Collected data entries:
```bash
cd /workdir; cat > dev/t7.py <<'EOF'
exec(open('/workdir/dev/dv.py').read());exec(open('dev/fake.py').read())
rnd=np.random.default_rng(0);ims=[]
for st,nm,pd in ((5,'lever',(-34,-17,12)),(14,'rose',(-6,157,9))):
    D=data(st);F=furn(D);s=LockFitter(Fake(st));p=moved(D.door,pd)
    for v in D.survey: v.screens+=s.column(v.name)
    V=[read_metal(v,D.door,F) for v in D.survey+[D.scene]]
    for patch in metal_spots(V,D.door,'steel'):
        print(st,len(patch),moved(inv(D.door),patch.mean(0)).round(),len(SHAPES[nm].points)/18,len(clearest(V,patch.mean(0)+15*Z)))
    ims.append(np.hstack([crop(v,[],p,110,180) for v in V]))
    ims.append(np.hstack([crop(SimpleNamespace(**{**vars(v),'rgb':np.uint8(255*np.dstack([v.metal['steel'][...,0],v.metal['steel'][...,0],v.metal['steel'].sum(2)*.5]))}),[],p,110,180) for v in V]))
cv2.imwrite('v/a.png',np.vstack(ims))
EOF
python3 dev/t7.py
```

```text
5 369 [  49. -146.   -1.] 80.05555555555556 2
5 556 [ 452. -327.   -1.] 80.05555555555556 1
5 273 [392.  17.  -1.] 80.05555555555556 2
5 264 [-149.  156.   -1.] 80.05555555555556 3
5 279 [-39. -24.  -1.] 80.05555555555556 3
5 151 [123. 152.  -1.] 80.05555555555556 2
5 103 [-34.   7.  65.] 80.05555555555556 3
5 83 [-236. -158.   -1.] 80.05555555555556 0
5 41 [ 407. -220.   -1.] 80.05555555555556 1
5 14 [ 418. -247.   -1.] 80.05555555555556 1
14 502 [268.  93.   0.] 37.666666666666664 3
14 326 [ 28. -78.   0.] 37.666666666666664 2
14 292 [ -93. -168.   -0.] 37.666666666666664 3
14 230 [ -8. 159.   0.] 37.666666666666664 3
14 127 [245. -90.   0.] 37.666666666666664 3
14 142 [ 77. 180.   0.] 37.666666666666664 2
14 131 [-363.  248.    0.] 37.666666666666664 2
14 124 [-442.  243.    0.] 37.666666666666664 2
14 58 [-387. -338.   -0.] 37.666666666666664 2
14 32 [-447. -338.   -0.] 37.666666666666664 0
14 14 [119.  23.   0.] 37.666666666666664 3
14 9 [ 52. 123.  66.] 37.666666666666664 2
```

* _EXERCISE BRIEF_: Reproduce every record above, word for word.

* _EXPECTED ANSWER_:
```bash
cd /workdir; cat > dev/t7.py <<'EOF'
exec(open('/workdir/dev/dv.py').read());exec(open('dev/fake.py').read())
rnd=np.random.default_rng(0);ims=[]
for st,nm,pd in ((5,'lever',(-34,-17,12)),(14,'rose',(-6,157,9))):
    D=data(st);F=furn(D);s=LockFitter(Fake(st));p=moved(D.door,pd)
    for v in D.survey: v.screens+=s.column(v.name)
    V=[read_metal(v,D.door,F) for v in D.survey+[D.scene]]
    for patch in metal_spots(V,D.door,'steel'):
        print(st,len(patch),moved(inv(D.door),patch.mean(0)).round(),len(SHAPES[nm].points)/18,len(clearest(V,patch.mean(0)+15*Z)))
    ims.append(np.hstack([crop(v,[],p,110,180) for v in V]))
    ims.append(np.hstack([crop(SimpleNamespace(**{**vars(v),'rgb':np.uint8(255*np.dstack([v.metal['steel'][...,0],v.metal['steel'][...,0],v.metal['steel'].sum(2)*.5]))}),[],p,110,180) for v in V]))
cv2.imwrite('v/a.png',np.vstack(ims))
EOF
python3 dev/t7.py
```

```text
5 369 [  49. -146.   -1.] 80.05555555555556 2
5 556 [ 452. -327.   -1.] 80.05555555555556 1
5 273 [392.  17.  -1.] 80.05555555555556 2
5 264 [-149.  156.   -1.] 80.05555555555556 3
5 279 [-39. -24.  -1.] 80.05555555555556 3
5 151 [123. 152.  -1.] 80.05555555555556 2
5 103 [-34.   7.  65.] 80.05555555555556 3
5 83 [-236. -158.   -1.] 80.05555555555556 0
5 41 [ 407. -220.   -1.] 80.05555555555556 1
5 14 [ 418. -247.   -1.] 80.05555555555556 1
14 502 [268.  93.   0.] 37.666666666666664 3
14 326 [ 28. -78.   0.] 37.666666666666664 2
14 292 [ -93. -168.   -0.] 37.666666666666664 3
14 230 [ -8. 159.   0.] 37.666666666666664 3
14 127 [245. -90.   0.] 37.666666666666664 3
14 142 [ 77. 180.   0.] 37.666666666666664 2
14 131 [-363.  248.    0.] 37.666666666666664 2
14 124 [-442.  243.    0.] 37.666666666666664 2
14 58 [-387. -338.   -0.] 37.666666666666664 2
14 32 [-447. -338.   -0.] 37.666666666666664 0
14 14 [119.  23.   0.] 37.666666666666664 3
14 9 [ 52. 123.  66.] 37.666666666666664 2
```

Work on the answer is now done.